Steven Soderbergh follows up Logan Lucky with the iPhone-shot Unsane, featuring a great performance from Claire Foy and treads into Me, Too territory.
Unsane will have viewers on the edge of their season as Sawyer Valentini (Claire Foy) isn’t sure what’s real and what isn’t. After being stalked by David Strine for a good two years, Sawyer has relocated from the comforts of Boston to Pennsylvania for a fresh start. Sawyer’s mother, Angela (Amy Irving) isn’t a fan of her moving to an entirely different town. Even as she has an office job in this new town, Sawyer is still having a rough go of it, searching for support groups for those being stalked.
Her search takes her to the Highland Creek Behavioral Center, where Sawyer meets with a therapist for an initial consultation. However, Sawyer responds to questions with answers that would otherwise leave therapists making notes about their clients possibly harming themselves. Next thing Sawyer knows, she ends up signing herself into the impatient ward for 24 hours of observation because she failed to read the fine print.
This is where Sawyer isn’t sure what’s real and what isn’t. She’s pretty sure that her stalker, David Strine, is working there under the name of George Shaw (Joshua Leonard). Unfortunately for her (and many women in general), nobody believes her. Convinced that it’s really him, she’s placed even more on edge, leaning to fellow patient Nate (Jay Pharoah) for advice. It doesn’t help that another patient, Violet (Juno Temple), is out to get her. Between her delusions and unwillingness to get along with other patients, Sawyer finds herself staying longer than 24 hours.
Claire Foy is beyond amazing in Unsane, playing a woman who unknowingly checks herself into an impatient ward at a hospital. That said, she delivers a performance that one can’t fully appreciate because it’s all captured on an iPhone. This isn’t to say it’s not comparable to that of Erin Brockovich or Haywire.

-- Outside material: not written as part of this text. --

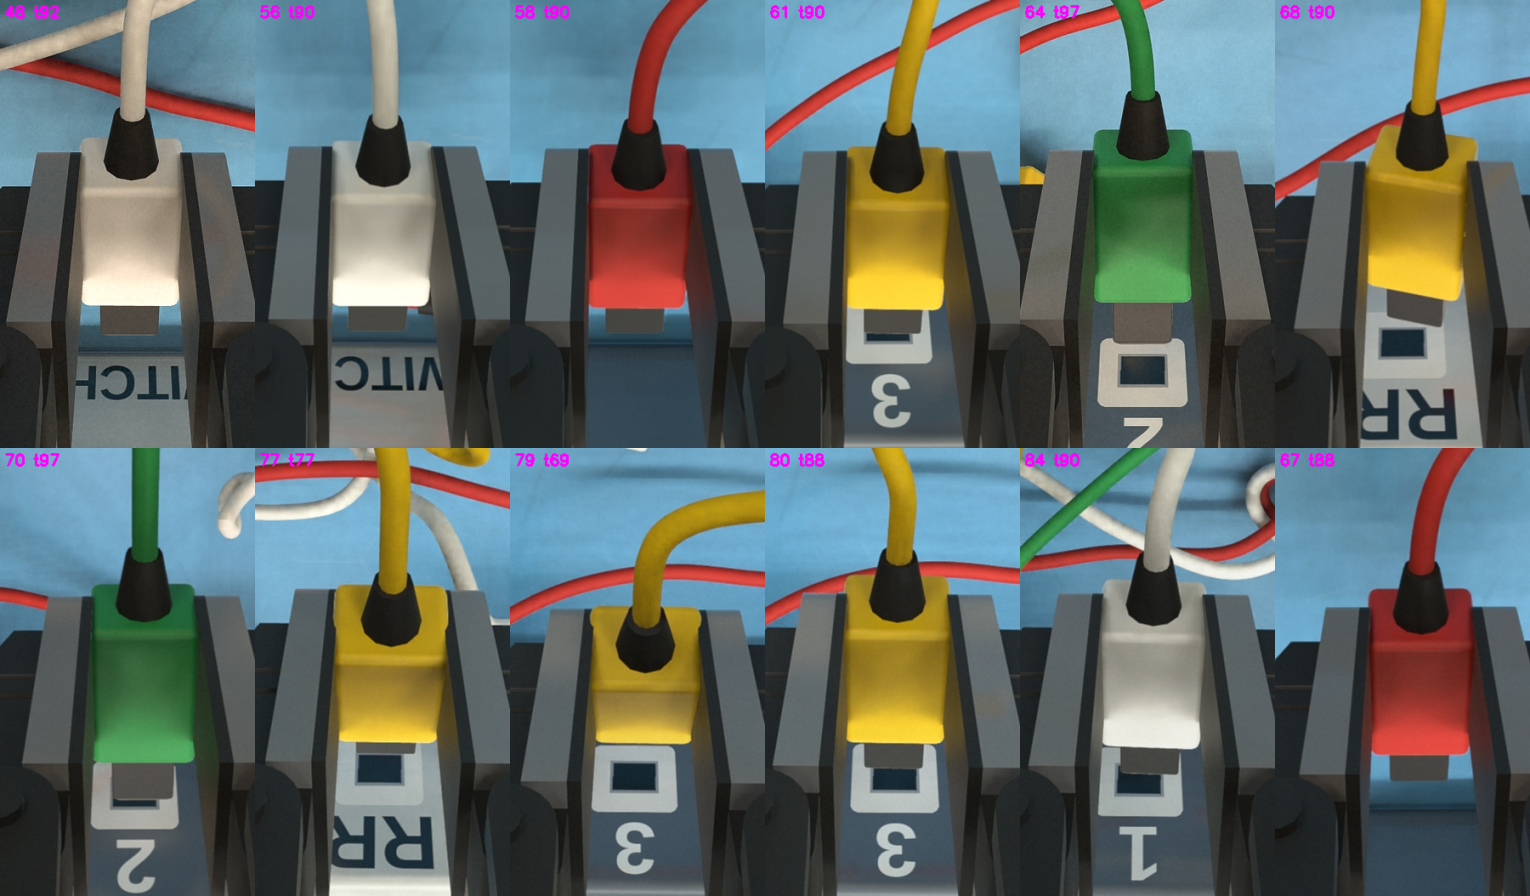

Both films have strong women at the forefront. Sawyer isn’t any different except that there’s some vulnerability in her character. It’s a compelling performance in any event, which shouldn’t come as a surprise as Foy is a talented actress as proven by her work on The Crown.
The SNL veteran, Jay Pharoah, provides comic relief to some extent. Usually a comic actor, Pharoah does a solid job with handling the dramatic side that his role calls for. His character, Nate, is really the person that Sawyer can confide in. Meanwhile, the only Soderbergh veteran in the film, Amy Irving, brings a lot of emotion to her performance as Angela. When Angela learns that her daughter is hospitalized, she immediately goes into Mom-Mode and does whatever it takes to get Sawyer out.
Visually speaking, the close-ups are a bit much and makes one feel like they’re watching a film that was made for YouTube. This probably wasn’t what Soderbergh or cinematographer Peter Andrews were going for with the film. In the office scenes early on, it’s striking just how much one can tell that it’s shot on a phone. One should only shoot with an iPhone when their production budget isn’t large enough for actual cameras.
Ultimately, Unsane is a film that treads into Me, Too territory. It should be stated that the stalker angle of the film will likely lead people having some discomfort in viewing.
DIRECTOR: Steven Soderbergh
SCREENWRITER: Jonathan Bernstein & James Greer
CAST: Claire Foy, Joshua Leonard, Jay Pharoah, Juno Temple, Aimee Mullins, and Amy Irving
Fingerprint Releasing and Bleecker Street will release Unsane in theaters on March 23, 2018.